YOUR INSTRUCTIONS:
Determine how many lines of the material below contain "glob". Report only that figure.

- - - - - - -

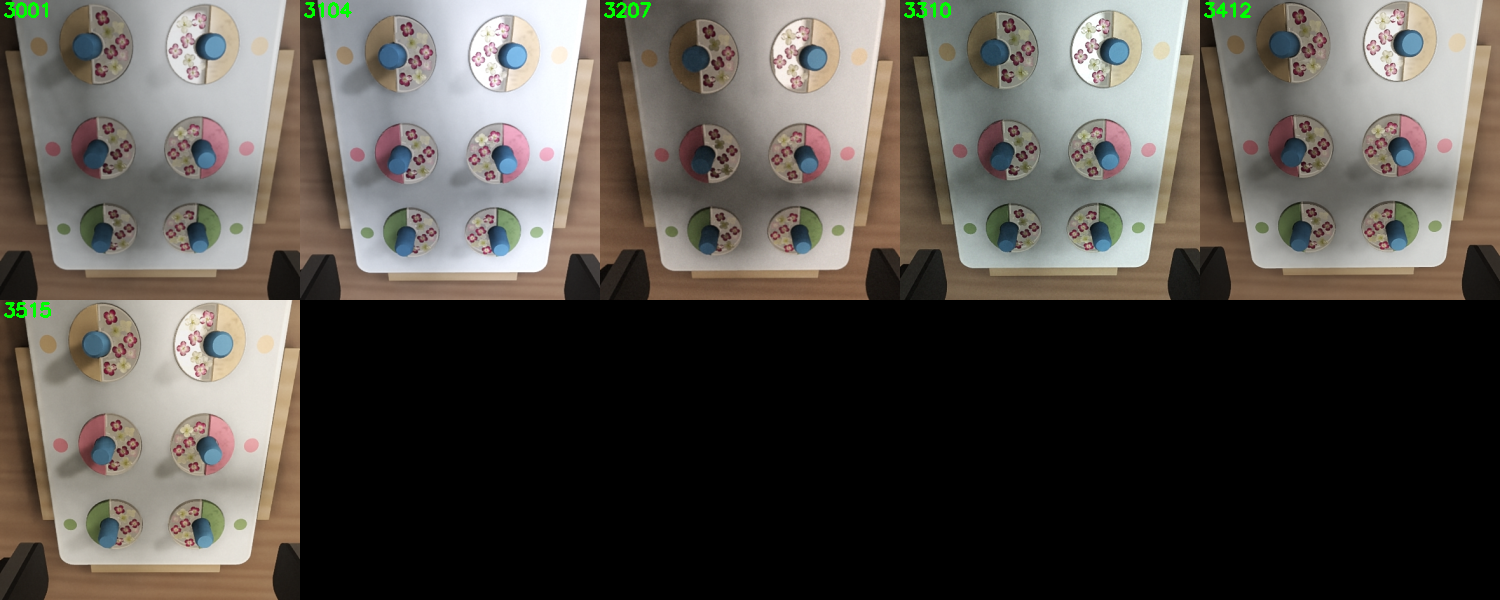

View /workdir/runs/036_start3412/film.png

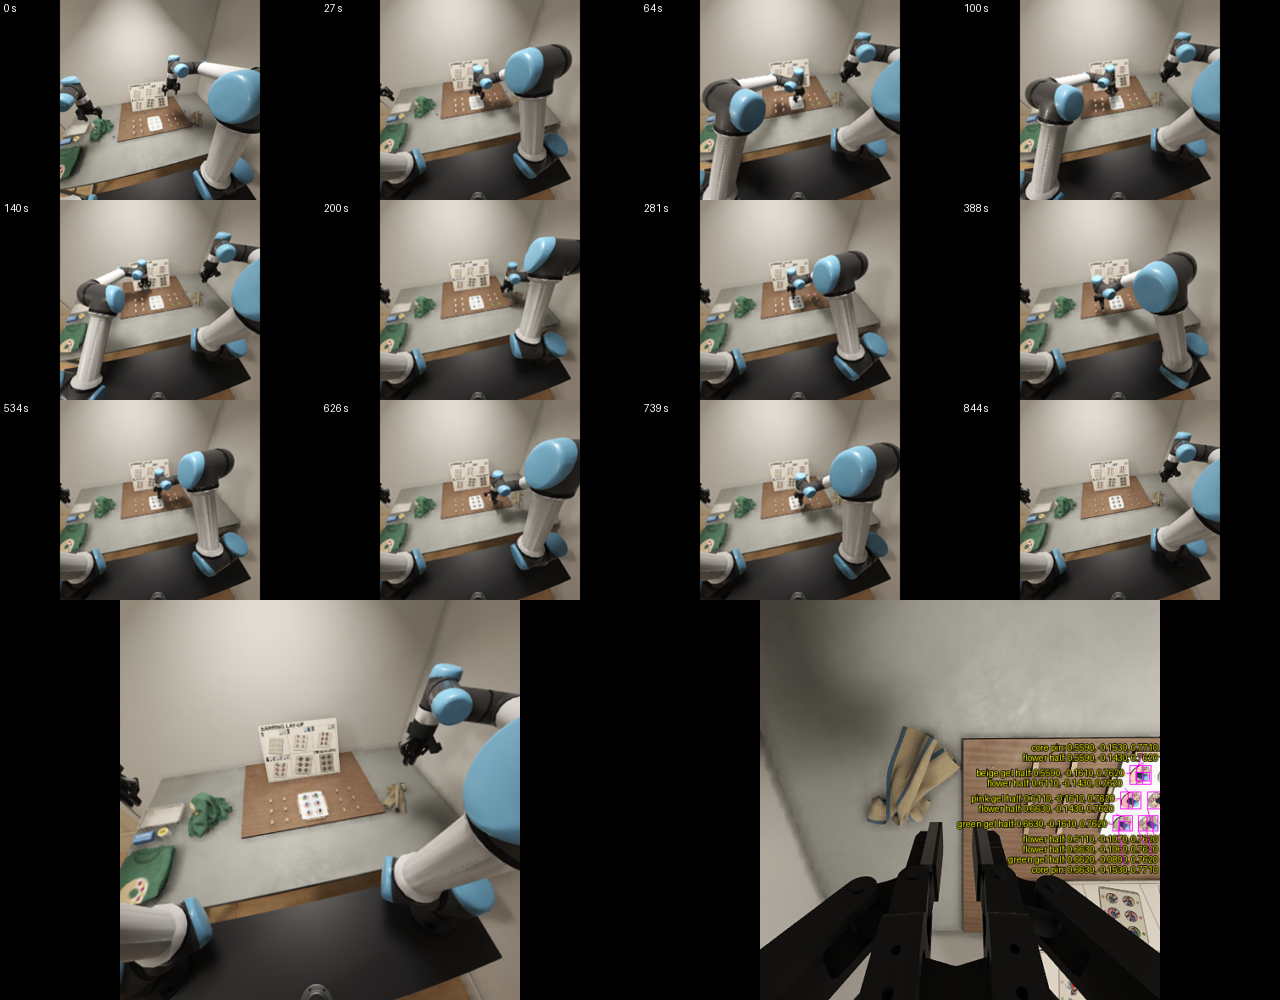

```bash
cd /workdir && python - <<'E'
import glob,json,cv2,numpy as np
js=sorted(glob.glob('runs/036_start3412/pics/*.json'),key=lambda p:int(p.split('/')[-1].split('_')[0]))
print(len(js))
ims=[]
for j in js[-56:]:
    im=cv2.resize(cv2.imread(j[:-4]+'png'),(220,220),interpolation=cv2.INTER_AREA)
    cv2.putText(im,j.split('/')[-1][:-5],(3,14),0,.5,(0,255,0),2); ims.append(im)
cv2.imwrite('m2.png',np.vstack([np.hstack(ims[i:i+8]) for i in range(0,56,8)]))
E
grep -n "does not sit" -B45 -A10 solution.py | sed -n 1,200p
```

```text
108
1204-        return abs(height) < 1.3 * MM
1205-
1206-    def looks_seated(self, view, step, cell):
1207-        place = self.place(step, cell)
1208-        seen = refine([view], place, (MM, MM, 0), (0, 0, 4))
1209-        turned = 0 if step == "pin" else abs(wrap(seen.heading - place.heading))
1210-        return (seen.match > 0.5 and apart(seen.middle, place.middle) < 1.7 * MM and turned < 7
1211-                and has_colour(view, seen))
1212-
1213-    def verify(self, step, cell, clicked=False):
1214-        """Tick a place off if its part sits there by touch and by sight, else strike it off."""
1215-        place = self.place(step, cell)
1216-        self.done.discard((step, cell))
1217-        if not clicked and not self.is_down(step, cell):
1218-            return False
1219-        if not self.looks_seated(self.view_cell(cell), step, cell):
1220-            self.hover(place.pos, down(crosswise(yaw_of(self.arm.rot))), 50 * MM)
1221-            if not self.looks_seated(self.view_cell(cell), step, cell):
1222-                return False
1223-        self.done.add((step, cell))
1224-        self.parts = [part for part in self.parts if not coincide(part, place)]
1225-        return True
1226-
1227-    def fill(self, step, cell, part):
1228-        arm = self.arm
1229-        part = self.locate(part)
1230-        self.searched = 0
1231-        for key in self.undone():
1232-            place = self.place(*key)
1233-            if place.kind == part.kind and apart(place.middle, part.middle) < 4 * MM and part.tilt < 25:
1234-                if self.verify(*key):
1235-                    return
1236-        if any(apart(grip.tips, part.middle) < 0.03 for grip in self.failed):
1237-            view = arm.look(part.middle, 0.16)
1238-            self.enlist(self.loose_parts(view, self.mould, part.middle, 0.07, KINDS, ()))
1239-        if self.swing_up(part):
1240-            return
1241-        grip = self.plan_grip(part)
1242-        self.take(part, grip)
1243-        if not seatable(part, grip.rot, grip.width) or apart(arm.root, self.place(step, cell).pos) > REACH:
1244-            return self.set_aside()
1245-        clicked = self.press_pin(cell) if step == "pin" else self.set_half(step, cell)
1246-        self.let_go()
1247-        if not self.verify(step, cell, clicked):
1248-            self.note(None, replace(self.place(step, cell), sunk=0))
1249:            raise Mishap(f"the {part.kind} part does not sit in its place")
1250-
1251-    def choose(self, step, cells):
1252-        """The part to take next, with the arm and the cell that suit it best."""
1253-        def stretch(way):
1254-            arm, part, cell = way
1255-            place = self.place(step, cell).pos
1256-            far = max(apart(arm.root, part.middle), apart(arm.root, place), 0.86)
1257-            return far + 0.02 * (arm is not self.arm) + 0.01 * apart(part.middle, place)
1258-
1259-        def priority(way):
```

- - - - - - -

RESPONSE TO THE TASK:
2